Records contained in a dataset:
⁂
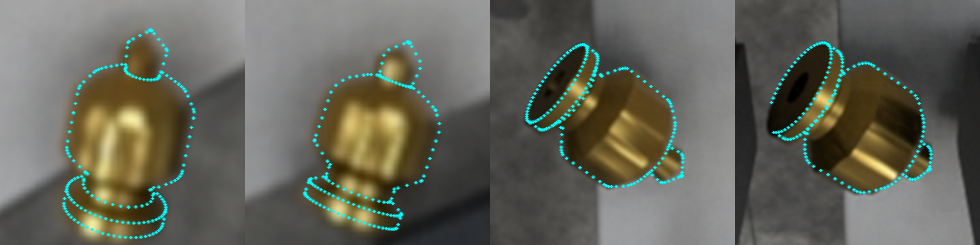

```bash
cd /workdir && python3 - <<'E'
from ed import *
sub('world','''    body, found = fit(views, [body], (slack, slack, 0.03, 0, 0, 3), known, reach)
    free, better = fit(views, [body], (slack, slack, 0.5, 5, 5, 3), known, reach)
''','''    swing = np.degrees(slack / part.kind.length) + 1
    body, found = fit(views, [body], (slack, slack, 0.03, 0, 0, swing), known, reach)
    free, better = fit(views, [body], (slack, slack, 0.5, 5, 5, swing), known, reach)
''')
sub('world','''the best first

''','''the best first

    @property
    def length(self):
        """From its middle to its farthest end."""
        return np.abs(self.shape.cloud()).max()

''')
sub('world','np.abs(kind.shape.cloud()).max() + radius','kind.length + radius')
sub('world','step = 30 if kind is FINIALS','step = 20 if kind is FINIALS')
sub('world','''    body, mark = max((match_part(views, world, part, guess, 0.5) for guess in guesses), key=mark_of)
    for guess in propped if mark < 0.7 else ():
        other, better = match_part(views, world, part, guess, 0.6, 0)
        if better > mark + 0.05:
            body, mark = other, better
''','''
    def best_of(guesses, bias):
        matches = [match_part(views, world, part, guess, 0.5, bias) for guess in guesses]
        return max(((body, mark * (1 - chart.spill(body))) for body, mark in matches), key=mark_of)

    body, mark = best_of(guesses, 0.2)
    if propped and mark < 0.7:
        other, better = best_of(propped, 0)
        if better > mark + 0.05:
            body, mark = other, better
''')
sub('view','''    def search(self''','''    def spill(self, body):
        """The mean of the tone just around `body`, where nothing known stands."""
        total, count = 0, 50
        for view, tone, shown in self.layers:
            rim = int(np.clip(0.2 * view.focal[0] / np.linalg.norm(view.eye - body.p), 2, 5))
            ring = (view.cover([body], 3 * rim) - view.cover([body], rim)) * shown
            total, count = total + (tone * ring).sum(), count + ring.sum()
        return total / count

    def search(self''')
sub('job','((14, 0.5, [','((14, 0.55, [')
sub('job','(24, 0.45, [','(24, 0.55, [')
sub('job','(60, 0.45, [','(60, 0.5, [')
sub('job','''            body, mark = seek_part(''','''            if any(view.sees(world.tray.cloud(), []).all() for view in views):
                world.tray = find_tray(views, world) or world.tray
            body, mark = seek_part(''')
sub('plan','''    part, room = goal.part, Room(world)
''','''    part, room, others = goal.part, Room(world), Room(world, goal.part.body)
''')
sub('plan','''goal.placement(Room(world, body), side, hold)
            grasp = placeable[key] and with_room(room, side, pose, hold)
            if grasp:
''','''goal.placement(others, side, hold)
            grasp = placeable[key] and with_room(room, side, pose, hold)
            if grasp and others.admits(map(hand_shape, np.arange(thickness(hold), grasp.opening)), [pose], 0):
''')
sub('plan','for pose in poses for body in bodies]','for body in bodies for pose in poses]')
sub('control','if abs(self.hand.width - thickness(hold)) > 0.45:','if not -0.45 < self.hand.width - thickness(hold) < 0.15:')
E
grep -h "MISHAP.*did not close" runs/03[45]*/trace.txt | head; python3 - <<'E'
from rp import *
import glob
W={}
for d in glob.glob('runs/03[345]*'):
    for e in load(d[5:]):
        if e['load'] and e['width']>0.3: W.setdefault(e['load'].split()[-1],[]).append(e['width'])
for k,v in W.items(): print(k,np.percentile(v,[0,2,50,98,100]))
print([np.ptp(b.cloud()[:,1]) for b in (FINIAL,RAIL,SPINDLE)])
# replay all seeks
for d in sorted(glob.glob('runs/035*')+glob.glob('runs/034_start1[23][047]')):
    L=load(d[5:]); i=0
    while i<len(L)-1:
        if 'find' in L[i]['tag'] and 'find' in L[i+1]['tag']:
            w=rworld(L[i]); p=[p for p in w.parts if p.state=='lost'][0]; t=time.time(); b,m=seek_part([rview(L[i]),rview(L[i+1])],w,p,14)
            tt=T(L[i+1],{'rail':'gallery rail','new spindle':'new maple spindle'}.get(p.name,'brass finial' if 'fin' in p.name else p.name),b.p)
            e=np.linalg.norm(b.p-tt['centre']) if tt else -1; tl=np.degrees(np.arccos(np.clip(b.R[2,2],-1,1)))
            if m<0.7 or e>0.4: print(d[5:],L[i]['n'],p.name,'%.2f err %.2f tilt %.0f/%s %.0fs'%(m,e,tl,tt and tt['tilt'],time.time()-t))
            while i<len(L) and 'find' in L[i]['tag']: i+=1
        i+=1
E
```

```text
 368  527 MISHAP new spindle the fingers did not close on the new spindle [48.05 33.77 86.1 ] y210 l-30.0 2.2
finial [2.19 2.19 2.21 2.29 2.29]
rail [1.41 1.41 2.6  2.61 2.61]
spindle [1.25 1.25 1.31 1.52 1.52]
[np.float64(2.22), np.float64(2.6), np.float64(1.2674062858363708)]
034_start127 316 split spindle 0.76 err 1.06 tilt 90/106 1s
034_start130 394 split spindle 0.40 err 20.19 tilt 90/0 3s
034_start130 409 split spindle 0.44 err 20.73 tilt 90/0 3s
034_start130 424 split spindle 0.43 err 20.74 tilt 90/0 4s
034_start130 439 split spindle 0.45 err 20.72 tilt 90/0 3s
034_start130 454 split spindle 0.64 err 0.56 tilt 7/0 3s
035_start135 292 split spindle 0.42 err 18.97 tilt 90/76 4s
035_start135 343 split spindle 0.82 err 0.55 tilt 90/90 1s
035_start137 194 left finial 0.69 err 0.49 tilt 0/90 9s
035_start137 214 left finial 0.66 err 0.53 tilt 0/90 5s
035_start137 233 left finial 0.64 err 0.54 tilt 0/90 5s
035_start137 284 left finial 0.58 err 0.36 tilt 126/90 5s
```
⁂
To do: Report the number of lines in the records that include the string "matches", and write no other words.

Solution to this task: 2